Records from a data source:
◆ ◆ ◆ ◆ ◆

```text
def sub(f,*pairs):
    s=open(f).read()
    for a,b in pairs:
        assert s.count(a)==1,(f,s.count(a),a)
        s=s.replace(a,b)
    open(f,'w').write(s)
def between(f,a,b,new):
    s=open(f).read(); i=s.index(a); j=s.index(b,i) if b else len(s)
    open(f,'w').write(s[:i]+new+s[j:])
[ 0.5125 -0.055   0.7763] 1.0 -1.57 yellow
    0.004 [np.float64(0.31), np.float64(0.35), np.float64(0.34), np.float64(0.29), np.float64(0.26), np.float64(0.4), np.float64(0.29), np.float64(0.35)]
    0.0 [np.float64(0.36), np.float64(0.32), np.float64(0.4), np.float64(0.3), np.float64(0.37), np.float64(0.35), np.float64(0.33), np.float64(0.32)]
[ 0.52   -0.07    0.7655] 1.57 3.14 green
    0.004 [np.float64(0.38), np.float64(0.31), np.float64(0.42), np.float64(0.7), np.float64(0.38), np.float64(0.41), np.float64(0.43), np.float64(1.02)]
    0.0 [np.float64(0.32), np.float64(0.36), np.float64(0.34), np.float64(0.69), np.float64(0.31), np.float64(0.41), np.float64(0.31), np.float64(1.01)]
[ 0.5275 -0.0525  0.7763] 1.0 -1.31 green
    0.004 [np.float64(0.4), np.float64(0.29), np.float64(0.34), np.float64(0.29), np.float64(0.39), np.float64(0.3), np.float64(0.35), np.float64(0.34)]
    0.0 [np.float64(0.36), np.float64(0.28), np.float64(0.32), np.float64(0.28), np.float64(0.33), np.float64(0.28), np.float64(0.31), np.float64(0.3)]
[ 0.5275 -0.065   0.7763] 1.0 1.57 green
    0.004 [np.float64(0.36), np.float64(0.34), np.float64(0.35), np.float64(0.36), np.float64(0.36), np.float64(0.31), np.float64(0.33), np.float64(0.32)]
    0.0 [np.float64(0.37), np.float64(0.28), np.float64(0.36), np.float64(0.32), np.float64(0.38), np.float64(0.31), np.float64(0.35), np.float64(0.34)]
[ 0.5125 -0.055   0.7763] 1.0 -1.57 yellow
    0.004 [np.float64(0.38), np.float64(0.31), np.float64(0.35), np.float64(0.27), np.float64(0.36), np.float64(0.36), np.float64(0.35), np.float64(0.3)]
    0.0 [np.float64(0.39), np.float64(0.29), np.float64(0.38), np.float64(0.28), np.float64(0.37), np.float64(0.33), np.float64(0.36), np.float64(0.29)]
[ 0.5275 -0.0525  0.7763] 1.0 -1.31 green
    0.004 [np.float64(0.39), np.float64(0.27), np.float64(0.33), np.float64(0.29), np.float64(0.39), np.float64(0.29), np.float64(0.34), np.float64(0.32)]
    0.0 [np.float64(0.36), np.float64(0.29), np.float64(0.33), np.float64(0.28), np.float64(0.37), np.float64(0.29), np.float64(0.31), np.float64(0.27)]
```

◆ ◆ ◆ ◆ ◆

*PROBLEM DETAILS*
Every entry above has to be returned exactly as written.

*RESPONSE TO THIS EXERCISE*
```text
def sub(f,*pairs):
    s=open(f).read()
    for a,b in pairs:
        assert s.count(a)==1,(f,s.count(a),a)
        s=s.replace(a,b)
    open(f,'w').write(s)
def between(f,a,b,new):
    s=open(f).read(); i=s.index(a); j=s.index(b,i) if b else len(s)
    open(f,'w').write(s[:i]+new+s[j:])
[ 0.5125 -0.055   0.7763] 1.0 -1.57 yellow
    0.004 [np.float64(0.31), np.float64(0.35), np.float64(0.34), np.float64(0.29), np.float64(0.26), np.float64(0.4), np.float64(0.29), np.float64(0.35)]
    0.0 [np.float64(0.36), np.float64(0.32), np.float64(0.4), np.float64(0.3), np.float64(0.37), np.float64(0.35), np.float64(0.33), np.float64(0.32)]
[ 0.52   -0.07    0.7655] 1.57 3.14 green
    0.004 [np.float64(0.38), np.float64(0.31), np.float64(0.42), np.float64(0.7), np.float64(0.38), np.float64(0.41), np.float64(0.43), np.float64(1.02)]
    0.0 [np.float64(0.32), np.float64(0.36), np.float64(0.34), np.float64(0.69), np.float64(0.31), np.float64(0.41), np.float64(0.31), np.float64(1.01)]
[ 0.5275 -0.0525  0.7763] 1.0 -1.31 green
    0.004 [np.float64(0.4), np.float64(0.29), np.float64(0.34), np.float64(0.29), np.float64(0.39), np.float64(0.3), np.float64(0.35), np.float64(0.34)]
    0.0 [np.float64(0.36), np.float64(0.28), np.float64(0.32), np.float64(0.28), np.float64(0.33), np.float64(0.28), np.float64(0.31), np.float64(0.3)]
[ 0.5275 -0.065   0.7763] 1.0 1.57 green
    0.004 [np.float64(0.36), np.float64(0.34), np.float64(0.35), np.float64(0.36), np.float64(0.36), np.float64(0.31), np.float64(0.33), np.float64(0.32)]
    0.0 [np.float64(0.37), np.float64(0.28), np.float64(0.36), np.float64(0.32), np.float64(0.38), np.float64(0.31), np.float64(0.35), np.float64(0.34)]
[ 0.5125 -0.055   0.7763] 1.0 -1.57 yellow
    0.004 [np.float64(0.38), np.float64(0.31), np.float64(0.35), np.float64(0.27), np.float64(0.36), np.float64(0.36), np.float64(0.35), np.float64(0.3)]
    0.0 [np.float64(0.39), np.float64(0.29), np.float64(0.38), np.float64(0.28), np.float64(0.37), np.float64(0.33), np.float64(0.36), np.float64(0.29)]
[ 0.5275 -0.0525  0.7763] 1.0 -1.31 green
    0.004 [np.float64(0.39), np.float64(0.27), np.float64(0.33), np.float64(0.29), np.float64(0.39), np.float64(0.29), np.float64(0.34), np.float64(0.32)]
    0.0 [np.float64(0.36), np.float64(0.29), np.float64(0.33), np.float64(0.28), np.float64(0.37), np.float64(0.29), np.float64(0.31), np.float64(0.27)]
```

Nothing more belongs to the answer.